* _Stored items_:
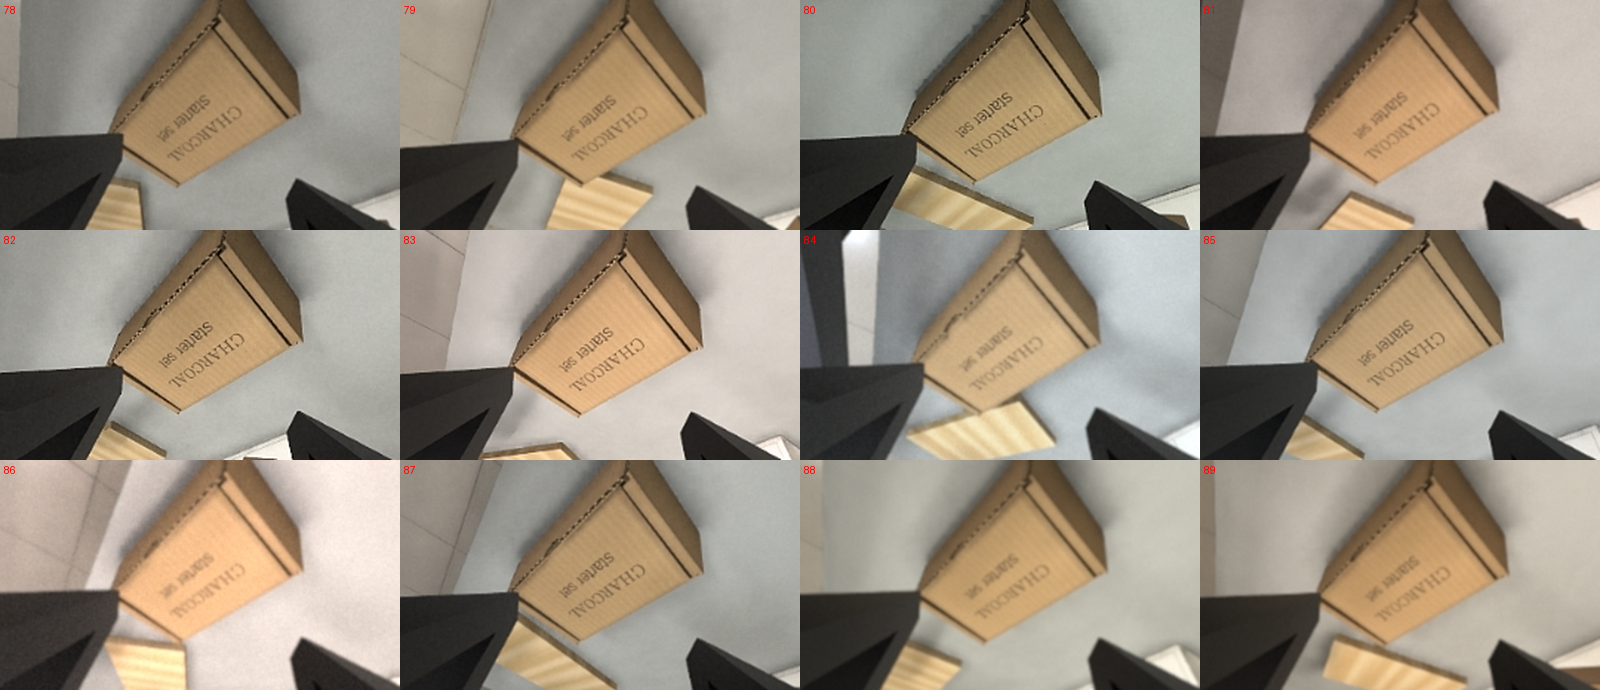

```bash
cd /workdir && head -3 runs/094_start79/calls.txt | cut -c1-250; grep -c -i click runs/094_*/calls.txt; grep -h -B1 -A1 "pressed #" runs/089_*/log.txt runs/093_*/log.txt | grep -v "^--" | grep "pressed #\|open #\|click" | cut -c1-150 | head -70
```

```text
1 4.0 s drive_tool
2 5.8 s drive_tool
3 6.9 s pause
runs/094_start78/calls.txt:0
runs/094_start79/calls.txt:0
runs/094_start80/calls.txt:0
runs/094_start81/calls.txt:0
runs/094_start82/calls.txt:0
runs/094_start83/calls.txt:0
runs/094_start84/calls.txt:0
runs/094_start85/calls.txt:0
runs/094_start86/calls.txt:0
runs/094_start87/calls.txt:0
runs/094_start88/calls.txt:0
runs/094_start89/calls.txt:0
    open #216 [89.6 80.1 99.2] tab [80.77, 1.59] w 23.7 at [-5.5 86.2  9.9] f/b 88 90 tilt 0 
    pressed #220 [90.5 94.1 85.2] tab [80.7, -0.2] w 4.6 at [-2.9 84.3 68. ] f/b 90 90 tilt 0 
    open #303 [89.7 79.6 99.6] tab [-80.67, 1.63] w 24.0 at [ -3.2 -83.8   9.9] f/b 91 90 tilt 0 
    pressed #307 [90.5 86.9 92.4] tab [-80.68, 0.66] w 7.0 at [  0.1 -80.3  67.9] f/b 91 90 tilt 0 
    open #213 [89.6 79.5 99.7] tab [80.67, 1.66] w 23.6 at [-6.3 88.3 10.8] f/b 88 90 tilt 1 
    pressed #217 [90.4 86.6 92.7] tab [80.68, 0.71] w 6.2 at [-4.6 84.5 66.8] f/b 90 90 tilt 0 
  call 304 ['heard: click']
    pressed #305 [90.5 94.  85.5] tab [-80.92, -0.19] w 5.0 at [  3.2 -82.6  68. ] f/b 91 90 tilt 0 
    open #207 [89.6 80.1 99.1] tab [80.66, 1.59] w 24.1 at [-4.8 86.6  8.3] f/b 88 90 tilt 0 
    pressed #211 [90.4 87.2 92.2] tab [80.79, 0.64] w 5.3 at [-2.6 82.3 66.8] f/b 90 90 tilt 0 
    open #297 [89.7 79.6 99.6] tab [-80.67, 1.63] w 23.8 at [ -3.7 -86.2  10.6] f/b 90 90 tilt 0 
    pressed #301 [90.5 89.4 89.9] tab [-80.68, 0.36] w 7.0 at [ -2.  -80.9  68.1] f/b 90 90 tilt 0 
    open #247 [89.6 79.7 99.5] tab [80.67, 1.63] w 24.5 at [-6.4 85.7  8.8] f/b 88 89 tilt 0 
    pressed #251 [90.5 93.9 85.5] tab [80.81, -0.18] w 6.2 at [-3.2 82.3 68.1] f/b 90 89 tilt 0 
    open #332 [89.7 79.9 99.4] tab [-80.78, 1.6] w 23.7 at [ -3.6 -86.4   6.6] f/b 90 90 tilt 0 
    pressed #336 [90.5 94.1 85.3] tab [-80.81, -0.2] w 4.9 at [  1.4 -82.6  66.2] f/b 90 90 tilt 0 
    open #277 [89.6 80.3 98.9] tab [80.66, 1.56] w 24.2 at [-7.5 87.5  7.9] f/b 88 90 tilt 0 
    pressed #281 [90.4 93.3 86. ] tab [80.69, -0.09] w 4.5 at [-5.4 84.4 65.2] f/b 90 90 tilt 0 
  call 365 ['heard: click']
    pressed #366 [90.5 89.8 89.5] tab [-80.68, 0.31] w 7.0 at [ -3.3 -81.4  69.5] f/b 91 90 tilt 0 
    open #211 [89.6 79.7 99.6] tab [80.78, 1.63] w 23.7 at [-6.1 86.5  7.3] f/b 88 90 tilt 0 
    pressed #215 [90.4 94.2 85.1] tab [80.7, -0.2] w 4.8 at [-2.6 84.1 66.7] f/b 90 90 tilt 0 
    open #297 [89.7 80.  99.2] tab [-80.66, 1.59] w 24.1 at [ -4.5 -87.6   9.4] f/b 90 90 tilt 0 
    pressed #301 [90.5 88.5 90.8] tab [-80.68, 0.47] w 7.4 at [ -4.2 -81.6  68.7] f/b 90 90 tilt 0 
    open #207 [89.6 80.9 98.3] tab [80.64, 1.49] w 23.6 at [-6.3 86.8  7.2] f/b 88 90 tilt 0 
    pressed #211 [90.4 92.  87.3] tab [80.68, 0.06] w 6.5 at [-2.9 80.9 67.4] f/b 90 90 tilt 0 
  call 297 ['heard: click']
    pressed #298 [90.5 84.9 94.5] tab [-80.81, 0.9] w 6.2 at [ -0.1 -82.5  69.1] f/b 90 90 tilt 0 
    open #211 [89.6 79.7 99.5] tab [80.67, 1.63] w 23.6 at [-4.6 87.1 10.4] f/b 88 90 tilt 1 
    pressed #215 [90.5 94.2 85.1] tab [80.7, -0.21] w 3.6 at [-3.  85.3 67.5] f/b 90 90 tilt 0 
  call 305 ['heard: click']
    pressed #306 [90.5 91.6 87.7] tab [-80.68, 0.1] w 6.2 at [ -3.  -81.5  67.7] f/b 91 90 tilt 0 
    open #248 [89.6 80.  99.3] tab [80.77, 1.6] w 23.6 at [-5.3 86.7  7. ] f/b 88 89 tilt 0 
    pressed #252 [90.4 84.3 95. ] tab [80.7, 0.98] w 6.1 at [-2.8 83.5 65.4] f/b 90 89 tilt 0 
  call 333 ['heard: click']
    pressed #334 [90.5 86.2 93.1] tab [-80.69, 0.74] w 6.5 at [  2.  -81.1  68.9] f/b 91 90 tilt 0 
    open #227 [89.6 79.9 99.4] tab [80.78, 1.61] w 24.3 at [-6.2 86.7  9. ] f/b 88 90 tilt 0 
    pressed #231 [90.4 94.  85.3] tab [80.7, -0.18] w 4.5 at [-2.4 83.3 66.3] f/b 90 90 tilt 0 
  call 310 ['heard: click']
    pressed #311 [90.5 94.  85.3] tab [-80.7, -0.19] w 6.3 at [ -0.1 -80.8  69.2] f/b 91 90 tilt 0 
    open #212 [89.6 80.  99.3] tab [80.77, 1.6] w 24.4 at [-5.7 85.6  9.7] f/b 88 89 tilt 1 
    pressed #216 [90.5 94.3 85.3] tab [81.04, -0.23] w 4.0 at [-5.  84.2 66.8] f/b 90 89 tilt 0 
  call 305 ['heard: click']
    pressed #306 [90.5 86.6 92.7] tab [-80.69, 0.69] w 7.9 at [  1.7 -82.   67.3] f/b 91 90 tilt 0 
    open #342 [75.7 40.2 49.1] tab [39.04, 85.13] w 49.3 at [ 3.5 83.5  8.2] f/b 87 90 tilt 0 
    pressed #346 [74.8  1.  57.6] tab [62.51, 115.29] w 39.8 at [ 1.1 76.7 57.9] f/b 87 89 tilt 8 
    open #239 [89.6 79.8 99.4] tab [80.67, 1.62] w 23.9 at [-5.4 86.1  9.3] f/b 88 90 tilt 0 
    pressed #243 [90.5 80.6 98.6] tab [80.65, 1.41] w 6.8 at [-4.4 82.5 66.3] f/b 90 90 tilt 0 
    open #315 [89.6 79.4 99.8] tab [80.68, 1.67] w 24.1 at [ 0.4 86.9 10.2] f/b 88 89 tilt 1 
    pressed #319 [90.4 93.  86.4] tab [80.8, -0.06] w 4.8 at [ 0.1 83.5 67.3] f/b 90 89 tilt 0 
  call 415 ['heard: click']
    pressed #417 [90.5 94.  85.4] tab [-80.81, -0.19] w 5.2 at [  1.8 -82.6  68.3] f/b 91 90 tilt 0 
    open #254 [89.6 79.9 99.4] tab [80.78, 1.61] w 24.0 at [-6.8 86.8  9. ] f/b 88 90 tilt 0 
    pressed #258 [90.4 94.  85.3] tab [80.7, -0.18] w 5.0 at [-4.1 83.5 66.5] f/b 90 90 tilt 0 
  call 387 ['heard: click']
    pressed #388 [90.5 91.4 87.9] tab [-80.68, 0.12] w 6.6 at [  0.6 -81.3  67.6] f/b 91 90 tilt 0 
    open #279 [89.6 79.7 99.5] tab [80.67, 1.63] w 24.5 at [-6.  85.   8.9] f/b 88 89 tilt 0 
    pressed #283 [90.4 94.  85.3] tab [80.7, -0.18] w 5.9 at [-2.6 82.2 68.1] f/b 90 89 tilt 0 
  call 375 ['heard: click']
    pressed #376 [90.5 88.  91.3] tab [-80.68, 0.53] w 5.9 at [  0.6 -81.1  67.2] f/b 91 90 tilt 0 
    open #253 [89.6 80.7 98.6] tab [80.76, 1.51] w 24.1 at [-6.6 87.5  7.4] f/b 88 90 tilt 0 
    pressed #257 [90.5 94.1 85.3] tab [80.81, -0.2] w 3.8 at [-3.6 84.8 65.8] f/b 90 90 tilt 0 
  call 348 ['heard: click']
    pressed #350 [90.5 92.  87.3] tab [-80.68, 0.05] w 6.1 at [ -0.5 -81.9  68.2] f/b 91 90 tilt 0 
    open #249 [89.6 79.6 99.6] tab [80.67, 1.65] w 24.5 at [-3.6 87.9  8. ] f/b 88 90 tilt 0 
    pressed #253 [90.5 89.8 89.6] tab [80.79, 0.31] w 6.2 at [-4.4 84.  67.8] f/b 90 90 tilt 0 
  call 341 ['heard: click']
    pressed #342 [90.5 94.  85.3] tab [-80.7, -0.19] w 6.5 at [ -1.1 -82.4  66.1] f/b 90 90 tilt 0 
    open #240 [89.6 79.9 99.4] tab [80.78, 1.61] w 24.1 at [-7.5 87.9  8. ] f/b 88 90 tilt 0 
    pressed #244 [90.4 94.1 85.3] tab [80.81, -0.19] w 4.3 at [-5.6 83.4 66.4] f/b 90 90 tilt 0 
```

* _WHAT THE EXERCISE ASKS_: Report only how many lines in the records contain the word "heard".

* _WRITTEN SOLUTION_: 12